Мое спасение началось с капитана Осокина, который по лестнице забрался в палату с мотком веревки на плече — они с Леймином решили, что ужасно опасный спуск со второго этажа требует страховки. У меня не было сил спорить. Капитан скупо поклонился, передал пакет с одеждой: я, еле сдерживая зевоту, быстро ушла в ванную и переоделась в удобный спортивный костюм и ботинки. Когда я вернулась, Осокин попросил меня повернуться спиной и как-то по-особому обвязал крест-накрест под грудью и за плечи, не касаясь живота.

Я, конечно, чувствовала себя виноватой и, как обычно, собиралась с духом, чтобы извиниться.

— Андрей Юрьевич, — решилась я, когда он проверял надежность узлов. — Вы должны знать, что я не собиралась использовать подчинение, это вышло нечаянно. Я никогда этого не делала и не думала, что умею…

Капитан, не глядя на меня, дергал узлы. Наконец поднял глаза, отступил на шаг, хрустя пластиком под ботинками и накручивая второй конец веревки петлями на локоть.

— Я обязан за вас отдать жизнь, — сказал он сухо, — а не только свободу воли. Вышло так, что вы спасли Вейн, и при этом себе навредили куда больше, чем мне. Разве после этого я имею право что-то говорить?

— Имеете, — заверила я горячо. — Я бы никогда…  — и тут я запнулась.

— Вы бы никогда не стали подчинять меня сознательно? — уточнил он ровно.

Я не стала врать. Промолчала, потерев слипающиеся глаза, и он отвернулся, шагнув к окну. С улицы раздался голос Леймина:

— Все в порядке?

— Да, сейчас начнем спуск, — ответил ему Осокин, перегнувшись через подоконник. Подтянул к окну стул, а затем протянул мне руку. — Поднимайтесь, Марина Михайловна. Аккуратно садитесь на подоконник, ставьте ноги на ступеньку и разворачивайтесь. И спускайтесь спокойно, я вас удержу, даже если лестница рухнет. Внизу подождете меня, я сниму веревки.

Когда я, опираясь на его руку, уже встала на стул, он нехотя добавил:

— Мне не по рангу обижаться, ваша светлость. Не волнуйтесь об этом.

— И тем не менее простите, Андрей Юрьевич, — попросила я твердо.

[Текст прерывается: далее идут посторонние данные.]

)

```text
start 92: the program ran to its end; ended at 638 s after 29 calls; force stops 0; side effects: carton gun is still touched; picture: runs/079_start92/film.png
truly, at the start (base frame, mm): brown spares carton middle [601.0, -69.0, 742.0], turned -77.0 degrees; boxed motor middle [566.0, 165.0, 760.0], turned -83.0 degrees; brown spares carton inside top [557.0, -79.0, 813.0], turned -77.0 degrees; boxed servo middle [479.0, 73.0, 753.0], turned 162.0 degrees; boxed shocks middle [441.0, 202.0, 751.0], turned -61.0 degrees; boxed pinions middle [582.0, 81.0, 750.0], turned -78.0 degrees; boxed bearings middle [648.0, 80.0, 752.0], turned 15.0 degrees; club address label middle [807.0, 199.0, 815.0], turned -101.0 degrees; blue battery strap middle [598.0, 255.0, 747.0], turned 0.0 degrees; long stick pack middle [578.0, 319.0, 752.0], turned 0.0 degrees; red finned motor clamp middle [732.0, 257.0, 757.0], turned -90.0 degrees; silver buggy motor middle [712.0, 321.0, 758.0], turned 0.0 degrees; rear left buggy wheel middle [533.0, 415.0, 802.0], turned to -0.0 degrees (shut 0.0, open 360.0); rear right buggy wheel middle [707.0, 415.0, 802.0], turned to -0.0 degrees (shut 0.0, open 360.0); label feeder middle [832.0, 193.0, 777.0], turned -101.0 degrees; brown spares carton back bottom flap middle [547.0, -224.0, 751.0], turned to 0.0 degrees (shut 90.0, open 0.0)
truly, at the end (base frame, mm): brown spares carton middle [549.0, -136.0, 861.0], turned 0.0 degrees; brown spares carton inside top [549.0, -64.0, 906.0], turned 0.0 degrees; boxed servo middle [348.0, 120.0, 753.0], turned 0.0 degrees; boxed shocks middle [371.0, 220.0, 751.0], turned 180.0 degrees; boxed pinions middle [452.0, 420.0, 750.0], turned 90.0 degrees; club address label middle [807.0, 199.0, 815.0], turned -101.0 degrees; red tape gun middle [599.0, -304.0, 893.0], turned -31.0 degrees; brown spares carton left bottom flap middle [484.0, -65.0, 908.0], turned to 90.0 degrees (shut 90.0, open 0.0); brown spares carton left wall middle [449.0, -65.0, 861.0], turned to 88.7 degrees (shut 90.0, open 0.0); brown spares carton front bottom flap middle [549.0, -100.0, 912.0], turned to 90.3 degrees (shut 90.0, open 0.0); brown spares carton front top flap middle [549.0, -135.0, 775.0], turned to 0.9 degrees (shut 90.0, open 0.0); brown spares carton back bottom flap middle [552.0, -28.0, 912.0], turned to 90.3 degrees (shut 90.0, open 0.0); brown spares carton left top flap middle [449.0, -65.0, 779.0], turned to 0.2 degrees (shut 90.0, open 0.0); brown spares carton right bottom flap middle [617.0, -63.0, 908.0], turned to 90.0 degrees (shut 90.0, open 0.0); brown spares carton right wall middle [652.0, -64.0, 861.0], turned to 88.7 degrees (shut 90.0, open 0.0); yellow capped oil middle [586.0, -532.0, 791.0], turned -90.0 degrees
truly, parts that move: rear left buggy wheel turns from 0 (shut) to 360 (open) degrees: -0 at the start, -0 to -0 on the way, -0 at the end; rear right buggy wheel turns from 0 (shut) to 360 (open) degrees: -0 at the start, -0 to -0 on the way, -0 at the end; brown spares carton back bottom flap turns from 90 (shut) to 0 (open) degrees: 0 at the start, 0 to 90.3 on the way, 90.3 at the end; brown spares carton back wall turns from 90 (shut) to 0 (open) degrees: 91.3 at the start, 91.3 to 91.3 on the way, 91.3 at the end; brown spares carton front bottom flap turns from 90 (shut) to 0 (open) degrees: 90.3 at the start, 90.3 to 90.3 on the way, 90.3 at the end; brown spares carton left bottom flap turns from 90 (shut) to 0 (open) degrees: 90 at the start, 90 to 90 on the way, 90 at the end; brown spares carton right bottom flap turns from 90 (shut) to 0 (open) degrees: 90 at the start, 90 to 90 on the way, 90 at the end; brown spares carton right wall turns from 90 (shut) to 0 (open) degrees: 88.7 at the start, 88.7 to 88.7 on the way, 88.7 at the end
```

Он коротко кивнул и сжал мою ладонь, помогая подняться на подоконник. Внизу меня ждали Берни и Леймин, но я задержалась на мгновение, подняв голову и с надеждой вслушиваясь в темноту. Ветер ласково скользил по моей коже, но больше не звал меня. И не видела я его течения в небе, и каким-то чутьем понимала, что не услышу сейчас. Тело мое восстановилось, а со слабостью ушла и возможность воспринимать то, что не ощущали другие.

"Но ты всегда можешь порезать себя снова", — шепнуло безумие.

— Моя госпожа? — терпеливо напомнил о себе капитан.

Я моргнула, отгоняя дурные мысли, и, опираясь на его руку, села, спуская ноги на ступеньку лестницы.

— Ты в порядке? Доктор Кастер никого к тебе не пускал, — Бернард, встретивший меня внизу, сжал мои руки. Я смотрела на него и улыбалась: сейчас, в темноте, черты его стали резче, и было видно, насколько он похож на моего Люка.

— Я все равно не в состоянии была говорить, — призналась я, едва сдерживая зевоту. — Да и сейчас с трудом. Как мама и сестра?

— В Виндерсе, каждый день звонят, спрашивают про тебя. И твои родные звонили.

— Мы держим их в курсе, — вмешался Леймин.

— Спасибо. Мне бы поскорее к огню сейчас, — я неловко пыталась избавиться от веревок, но без Осокина мне было не распутаться. Благо он уже спрыгнул с лестницы и в несколько приемов освободил меня от "сбруи". Бернард взял меня под руку, повел в замок: глаза мои закрывались сами собой, и чтобы хоть немного взбодриться, я задала вопрос, который давно должна была задать:

— Берни… многие из замка погибли при нападении?

Он помрачнел.

— Больше тридцати человек, Марина. Артиллеристы при взрыве башни, люди господина Леймина, гвардейцы, слуги, пациенты. Много раненых. Мы были на третьем этаже с несколькими гвардейцами и… майором Лариди, отстреливали всадников и пытались удержать пространство перед входом… но их слишком много было. Не удержали. Потом уже в коридорах их сдерживали. Эвакуацией занимался Леймин. Его люди вступили в бой в холле.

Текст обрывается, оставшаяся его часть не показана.